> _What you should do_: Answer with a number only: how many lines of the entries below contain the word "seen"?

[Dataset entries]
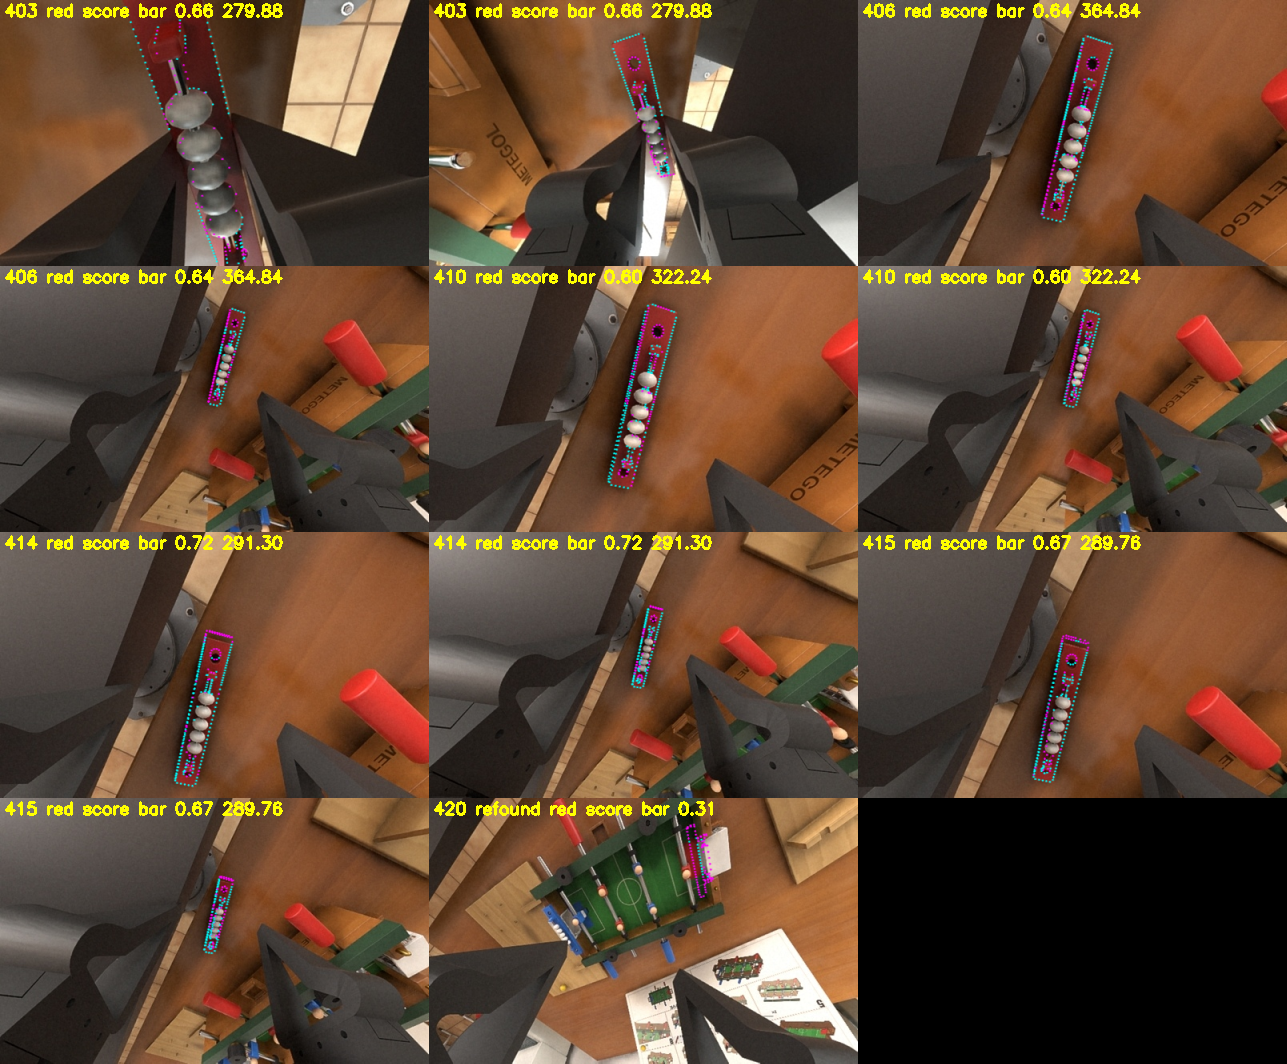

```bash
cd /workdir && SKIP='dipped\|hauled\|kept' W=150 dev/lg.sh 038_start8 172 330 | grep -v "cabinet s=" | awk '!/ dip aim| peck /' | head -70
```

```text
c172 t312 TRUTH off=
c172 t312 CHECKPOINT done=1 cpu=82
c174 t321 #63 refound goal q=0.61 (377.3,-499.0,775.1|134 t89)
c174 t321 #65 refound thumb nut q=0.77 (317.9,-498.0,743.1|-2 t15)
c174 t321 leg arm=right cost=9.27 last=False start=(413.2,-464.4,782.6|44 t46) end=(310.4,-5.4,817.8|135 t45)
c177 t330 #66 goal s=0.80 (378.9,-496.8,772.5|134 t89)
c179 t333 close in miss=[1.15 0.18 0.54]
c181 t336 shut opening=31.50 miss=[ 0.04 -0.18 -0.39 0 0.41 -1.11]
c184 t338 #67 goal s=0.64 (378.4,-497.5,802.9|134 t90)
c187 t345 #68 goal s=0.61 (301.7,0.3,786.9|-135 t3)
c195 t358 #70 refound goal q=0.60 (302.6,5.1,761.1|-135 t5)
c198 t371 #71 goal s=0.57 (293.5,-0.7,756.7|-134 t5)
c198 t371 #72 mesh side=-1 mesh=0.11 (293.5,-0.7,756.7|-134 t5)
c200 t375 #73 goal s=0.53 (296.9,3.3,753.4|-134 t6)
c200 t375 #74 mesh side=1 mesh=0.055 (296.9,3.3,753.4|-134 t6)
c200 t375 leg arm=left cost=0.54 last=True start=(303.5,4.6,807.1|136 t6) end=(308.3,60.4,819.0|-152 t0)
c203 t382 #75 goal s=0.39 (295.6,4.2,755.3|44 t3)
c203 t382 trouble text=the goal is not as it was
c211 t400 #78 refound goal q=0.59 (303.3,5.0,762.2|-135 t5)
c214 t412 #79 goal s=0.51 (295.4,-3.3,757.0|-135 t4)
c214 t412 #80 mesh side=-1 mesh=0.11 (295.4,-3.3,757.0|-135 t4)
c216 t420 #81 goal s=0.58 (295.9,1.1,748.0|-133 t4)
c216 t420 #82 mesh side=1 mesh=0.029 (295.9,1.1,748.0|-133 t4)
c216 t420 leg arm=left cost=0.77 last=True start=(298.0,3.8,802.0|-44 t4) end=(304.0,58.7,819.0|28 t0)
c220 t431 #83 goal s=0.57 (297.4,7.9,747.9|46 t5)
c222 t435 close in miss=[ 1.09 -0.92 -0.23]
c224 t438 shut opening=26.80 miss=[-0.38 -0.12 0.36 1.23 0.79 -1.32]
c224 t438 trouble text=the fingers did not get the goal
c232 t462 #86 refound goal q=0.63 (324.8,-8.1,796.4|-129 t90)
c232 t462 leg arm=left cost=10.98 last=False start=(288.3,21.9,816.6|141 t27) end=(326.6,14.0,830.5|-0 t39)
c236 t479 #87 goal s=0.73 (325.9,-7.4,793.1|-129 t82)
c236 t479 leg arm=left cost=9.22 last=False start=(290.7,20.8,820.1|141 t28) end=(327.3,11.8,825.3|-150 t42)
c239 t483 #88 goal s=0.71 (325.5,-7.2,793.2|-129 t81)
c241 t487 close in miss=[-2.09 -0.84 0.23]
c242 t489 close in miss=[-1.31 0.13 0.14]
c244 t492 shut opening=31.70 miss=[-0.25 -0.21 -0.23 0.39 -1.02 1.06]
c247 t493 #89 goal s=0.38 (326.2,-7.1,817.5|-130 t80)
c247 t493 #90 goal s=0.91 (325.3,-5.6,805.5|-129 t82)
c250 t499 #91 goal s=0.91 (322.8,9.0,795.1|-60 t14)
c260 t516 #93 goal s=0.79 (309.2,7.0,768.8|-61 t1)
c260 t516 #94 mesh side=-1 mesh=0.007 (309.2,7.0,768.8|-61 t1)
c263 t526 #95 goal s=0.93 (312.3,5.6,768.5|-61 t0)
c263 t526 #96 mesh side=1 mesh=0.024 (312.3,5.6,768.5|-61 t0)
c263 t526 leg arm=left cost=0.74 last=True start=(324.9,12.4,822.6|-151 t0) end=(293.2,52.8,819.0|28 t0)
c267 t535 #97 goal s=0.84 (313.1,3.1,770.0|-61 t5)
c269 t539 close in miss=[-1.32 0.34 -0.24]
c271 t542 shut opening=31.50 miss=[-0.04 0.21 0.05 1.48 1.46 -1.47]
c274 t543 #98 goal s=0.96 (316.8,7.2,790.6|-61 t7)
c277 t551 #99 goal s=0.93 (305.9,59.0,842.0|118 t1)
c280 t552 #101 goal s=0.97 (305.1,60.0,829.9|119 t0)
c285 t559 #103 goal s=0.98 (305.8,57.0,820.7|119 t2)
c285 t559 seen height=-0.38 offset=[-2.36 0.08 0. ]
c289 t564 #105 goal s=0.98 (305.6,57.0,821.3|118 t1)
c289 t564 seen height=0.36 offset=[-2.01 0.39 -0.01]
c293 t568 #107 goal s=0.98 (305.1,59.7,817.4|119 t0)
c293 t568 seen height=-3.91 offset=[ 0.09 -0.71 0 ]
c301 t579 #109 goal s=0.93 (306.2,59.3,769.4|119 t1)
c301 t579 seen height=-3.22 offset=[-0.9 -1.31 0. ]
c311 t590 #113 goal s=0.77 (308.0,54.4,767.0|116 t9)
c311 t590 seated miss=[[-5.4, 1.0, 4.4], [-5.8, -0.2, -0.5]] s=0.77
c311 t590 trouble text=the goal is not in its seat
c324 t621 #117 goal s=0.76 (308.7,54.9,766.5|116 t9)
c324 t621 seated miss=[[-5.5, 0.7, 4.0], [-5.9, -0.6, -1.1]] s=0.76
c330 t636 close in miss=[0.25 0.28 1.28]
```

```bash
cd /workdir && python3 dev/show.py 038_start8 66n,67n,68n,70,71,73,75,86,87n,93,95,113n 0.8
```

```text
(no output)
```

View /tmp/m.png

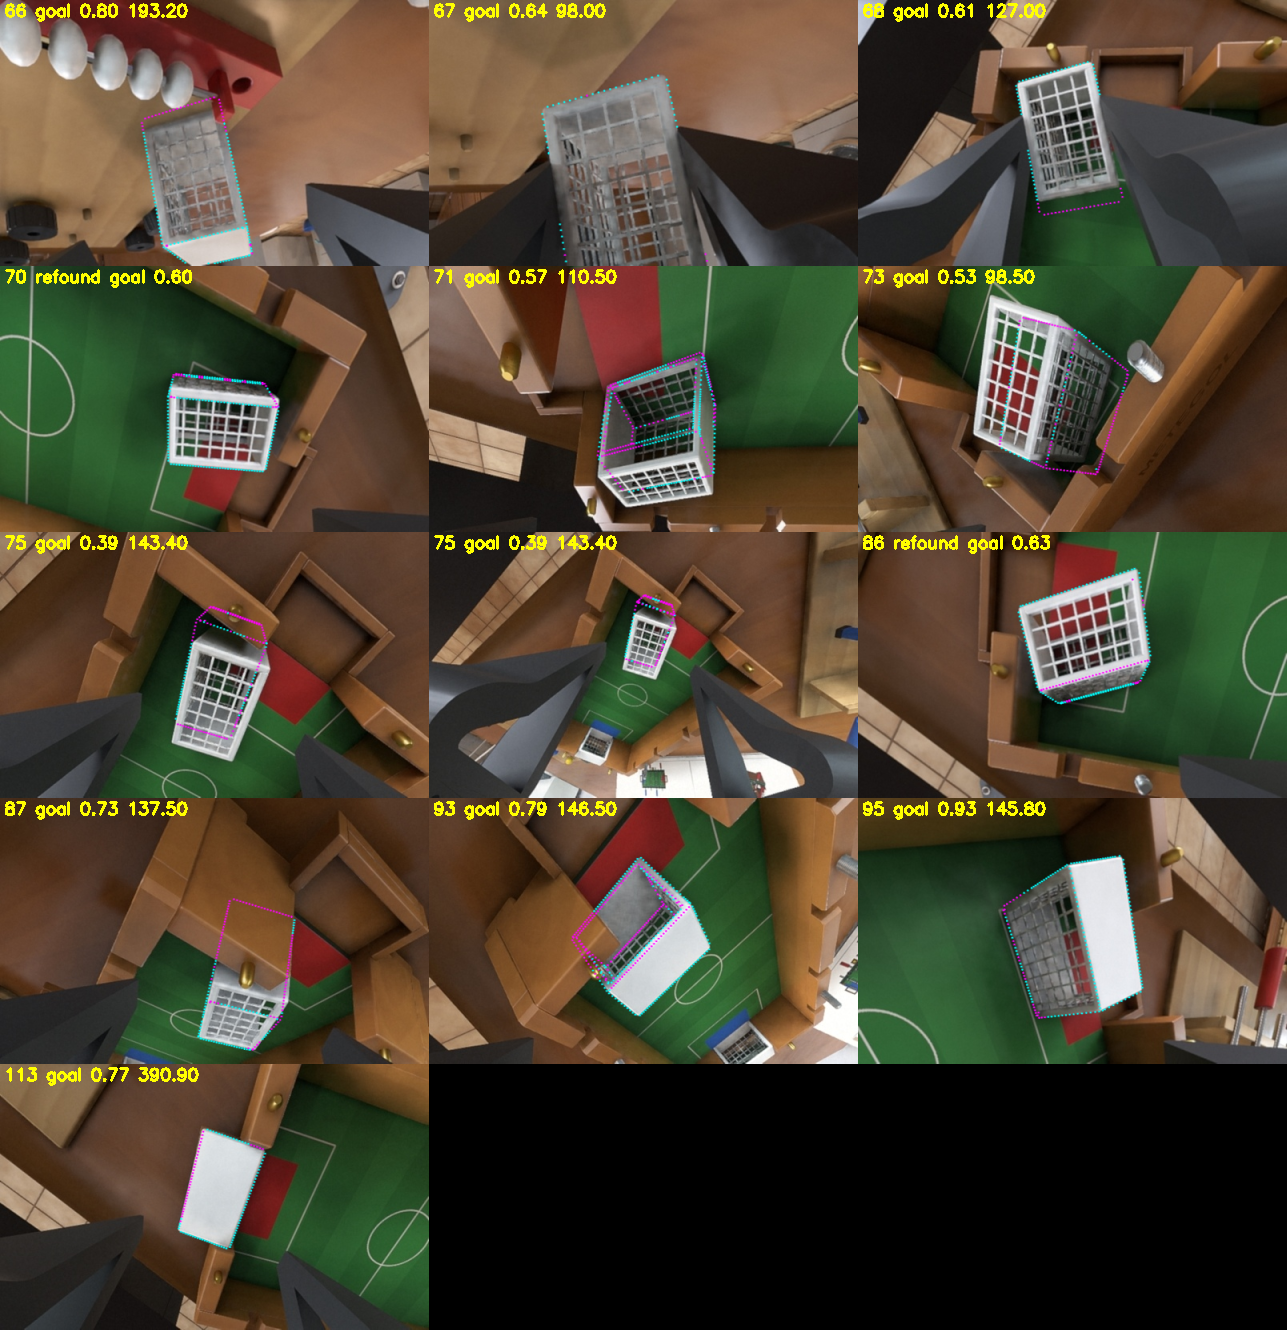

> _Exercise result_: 4